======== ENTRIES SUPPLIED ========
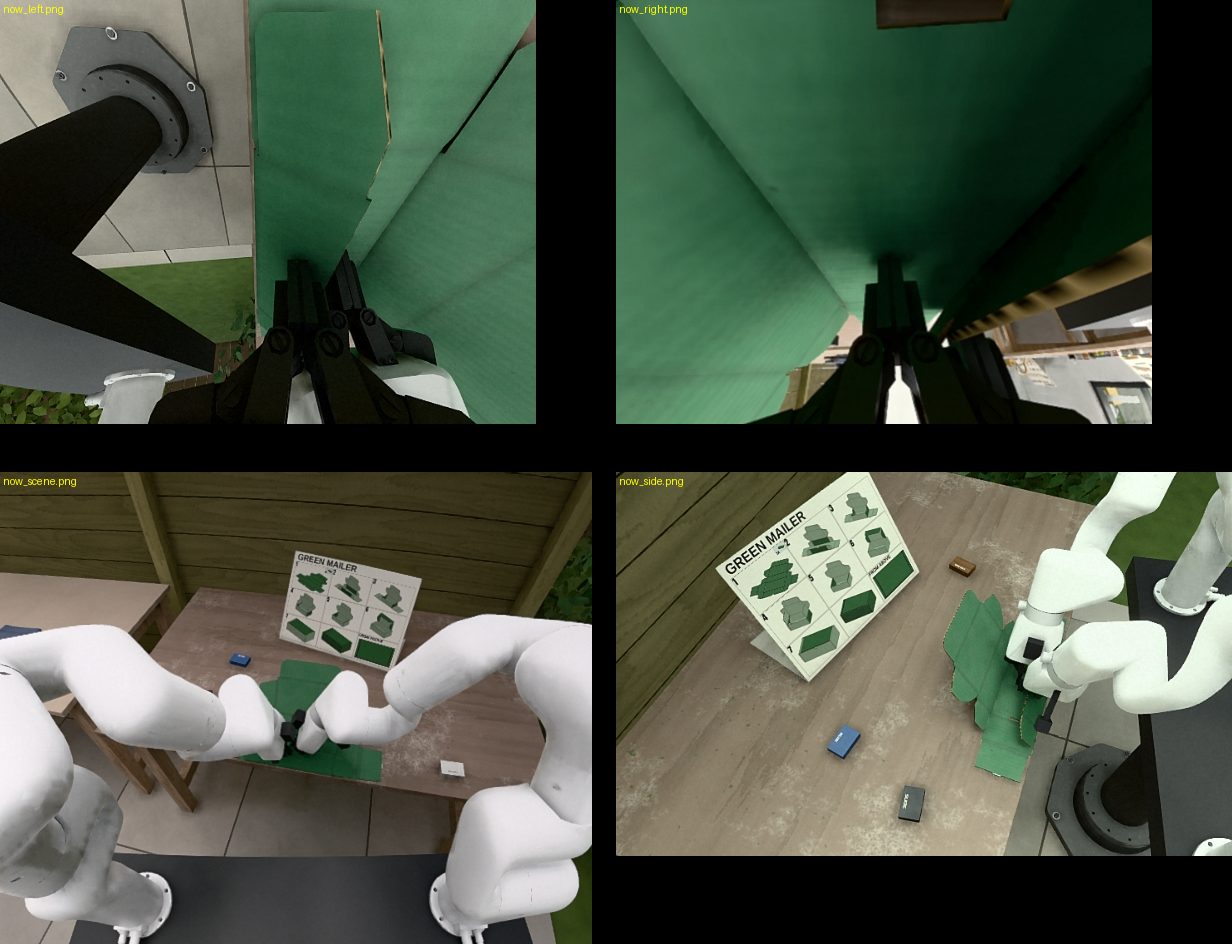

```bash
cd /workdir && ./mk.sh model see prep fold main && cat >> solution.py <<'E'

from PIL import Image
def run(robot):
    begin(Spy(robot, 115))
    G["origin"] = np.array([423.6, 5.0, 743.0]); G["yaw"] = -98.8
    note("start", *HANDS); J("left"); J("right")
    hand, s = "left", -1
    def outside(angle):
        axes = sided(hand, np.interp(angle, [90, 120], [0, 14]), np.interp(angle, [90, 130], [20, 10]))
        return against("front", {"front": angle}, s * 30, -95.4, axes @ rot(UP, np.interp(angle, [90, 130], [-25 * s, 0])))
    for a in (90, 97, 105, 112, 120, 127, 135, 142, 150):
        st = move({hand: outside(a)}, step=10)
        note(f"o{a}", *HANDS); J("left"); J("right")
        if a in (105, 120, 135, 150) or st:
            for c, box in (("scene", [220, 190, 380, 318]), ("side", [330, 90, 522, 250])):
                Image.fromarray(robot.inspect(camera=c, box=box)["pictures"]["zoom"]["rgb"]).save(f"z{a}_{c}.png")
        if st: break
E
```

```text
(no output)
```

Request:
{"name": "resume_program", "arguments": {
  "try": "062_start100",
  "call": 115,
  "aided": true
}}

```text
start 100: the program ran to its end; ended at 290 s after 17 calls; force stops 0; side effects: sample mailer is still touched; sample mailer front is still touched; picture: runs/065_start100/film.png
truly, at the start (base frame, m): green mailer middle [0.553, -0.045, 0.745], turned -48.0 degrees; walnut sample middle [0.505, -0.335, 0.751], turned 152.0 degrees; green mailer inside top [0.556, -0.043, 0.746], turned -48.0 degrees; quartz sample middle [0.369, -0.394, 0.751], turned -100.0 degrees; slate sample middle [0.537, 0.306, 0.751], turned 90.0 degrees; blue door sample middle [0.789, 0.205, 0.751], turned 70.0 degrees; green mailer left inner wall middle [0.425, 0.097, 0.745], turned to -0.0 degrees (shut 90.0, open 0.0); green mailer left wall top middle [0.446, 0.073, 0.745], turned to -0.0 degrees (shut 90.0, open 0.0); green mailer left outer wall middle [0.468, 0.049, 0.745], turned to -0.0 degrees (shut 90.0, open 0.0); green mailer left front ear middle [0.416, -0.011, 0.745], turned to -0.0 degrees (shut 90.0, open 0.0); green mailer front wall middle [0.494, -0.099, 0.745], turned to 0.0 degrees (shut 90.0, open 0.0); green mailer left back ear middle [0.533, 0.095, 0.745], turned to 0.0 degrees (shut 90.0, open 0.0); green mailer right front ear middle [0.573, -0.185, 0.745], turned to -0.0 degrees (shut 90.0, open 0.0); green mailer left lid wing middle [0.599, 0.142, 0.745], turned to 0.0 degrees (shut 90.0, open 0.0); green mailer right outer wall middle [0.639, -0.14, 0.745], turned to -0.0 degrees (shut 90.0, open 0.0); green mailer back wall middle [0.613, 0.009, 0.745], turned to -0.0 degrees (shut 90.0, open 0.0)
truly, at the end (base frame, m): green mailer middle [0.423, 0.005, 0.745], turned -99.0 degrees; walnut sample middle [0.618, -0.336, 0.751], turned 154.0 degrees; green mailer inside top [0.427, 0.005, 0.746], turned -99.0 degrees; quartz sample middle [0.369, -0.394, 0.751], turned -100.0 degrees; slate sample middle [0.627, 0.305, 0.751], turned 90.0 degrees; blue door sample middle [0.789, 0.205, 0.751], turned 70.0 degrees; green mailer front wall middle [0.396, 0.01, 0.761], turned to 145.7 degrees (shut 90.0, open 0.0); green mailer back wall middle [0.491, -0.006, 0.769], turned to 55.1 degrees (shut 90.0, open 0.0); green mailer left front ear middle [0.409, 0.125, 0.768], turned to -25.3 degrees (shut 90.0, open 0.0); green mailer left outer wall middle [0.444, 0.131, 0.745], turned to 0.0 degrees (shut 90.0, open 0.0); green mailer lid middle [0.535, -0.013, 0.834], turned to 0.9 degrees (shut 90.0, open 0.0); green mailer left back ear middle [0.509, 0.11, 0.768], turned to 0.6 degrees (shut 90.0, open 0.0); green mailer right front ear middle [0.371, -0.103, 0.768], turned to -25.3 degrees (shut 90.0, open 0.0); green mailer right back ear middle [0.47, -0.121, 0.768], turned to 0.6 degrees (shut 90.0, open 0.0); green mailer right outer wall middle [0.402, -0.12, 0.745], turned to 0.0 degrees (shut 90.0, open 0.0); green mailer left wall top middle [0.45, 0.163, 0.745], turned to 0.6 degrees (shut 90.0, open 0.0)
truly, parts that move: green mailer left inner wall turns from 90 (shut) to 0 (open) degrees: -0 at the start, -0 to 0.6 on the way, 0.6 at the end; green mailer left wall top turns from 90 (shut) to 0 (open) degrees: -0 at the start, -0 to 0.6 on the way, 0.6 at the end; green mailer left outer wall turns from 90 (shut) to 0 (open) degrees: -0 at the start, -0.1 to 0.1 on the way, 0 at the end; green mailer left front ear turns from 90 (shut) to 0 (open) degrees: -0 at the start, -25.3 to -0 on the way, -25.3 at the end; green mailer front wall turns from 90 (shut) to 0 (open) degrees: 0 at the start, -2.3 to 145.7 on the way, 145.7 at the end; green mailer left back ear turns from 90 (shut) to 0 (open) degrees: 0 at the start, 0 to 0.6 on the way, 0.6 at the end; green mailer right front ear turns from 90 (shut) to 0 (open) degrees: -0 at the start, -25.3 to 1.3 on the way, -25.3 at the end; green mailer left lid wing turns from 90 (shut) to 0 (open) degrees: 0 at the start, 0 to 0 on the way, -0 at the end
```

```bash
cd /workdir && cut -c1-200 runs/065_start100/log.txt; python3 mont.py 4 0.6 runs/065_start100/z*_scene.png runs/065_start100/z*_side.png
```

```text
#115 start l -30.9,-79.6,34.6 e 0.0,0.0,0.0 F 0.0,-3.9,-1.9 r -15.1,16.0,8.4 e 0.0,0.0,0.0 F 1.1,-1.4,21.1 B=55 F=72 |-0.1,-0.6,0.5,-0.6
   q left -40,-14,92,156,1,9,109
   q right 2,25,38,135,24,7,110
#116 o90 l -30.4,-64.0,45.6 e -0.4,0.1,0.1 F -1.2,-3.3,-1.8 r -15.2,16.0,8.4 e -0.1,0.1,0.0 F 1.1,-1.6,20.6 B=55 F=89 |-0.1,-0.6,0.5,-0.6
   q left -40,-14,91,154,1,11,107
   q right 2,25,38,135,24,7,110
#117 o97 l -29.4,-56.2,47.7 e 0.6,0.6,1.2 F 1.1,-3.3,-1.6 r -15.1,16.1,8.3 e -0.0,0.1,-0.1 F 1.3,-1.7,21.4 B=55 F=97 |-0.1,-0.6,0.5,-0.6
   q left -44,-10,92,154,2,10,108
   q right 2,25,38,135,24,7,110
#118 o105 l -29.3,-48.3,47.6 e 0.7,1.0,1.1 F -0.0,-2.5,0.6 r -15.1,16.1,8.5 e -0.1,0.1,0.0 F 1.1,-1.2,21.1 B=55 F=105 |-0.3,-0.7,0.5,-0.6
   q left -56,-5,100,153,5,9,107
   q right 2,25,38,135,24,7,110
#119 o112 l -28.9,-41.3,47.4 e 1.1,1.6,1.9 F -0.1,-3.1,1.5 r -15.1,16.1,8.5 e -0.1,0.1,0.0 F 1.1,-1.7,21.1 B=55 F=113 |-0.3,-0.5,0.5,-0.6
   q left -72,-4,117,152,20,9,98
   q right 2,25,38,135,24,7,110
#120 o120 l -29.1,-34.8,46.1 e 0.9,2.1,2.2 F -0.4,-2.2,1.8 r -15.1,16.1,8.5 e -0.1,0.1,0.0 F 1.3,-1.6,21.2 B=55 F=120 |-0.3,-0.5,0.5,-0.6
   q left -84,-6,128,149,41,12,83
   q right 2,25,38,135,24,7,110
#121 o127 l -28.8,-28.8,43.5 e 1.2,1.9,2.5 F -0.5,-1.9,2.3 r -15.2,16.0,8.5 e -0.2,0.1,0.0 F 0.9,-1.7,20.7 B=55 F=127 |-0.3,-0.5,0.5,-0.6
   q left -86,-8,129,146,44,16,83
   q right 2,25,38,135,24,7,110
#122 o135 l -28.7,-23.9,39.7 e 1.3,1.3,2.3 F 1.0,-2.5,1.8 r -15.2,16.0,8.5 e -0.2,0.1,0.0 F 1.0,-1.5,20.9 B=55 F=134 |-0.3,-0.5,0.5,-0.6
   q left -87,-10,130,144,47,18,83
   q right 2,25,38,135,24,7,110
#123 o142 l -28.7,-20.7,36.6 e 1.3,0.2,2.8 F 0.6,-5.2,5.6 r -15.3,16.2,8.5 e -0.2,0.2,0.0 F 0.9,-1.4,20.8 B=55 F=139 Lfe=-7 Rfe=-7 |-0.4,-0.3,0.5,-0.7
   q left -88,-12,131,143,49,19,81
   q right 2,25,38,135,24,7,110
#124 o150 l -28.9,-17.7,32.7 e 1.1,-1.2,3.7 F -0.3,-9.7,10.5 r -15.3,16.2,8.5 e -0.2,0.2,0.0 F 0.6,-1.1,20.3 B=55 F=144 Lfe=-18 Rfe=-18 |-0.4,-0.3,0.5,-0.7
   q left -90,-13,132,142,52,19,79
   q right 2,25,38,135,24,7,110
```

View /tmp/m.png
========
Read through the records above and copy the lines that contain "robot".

def run(robot):
    begin(Spy(robot, 115))
                Image.fromarray(robot.inspect(camera=c, box=box)["pictures"]["zoom"]["rgb"]).save(f"z{a}_{c}.png")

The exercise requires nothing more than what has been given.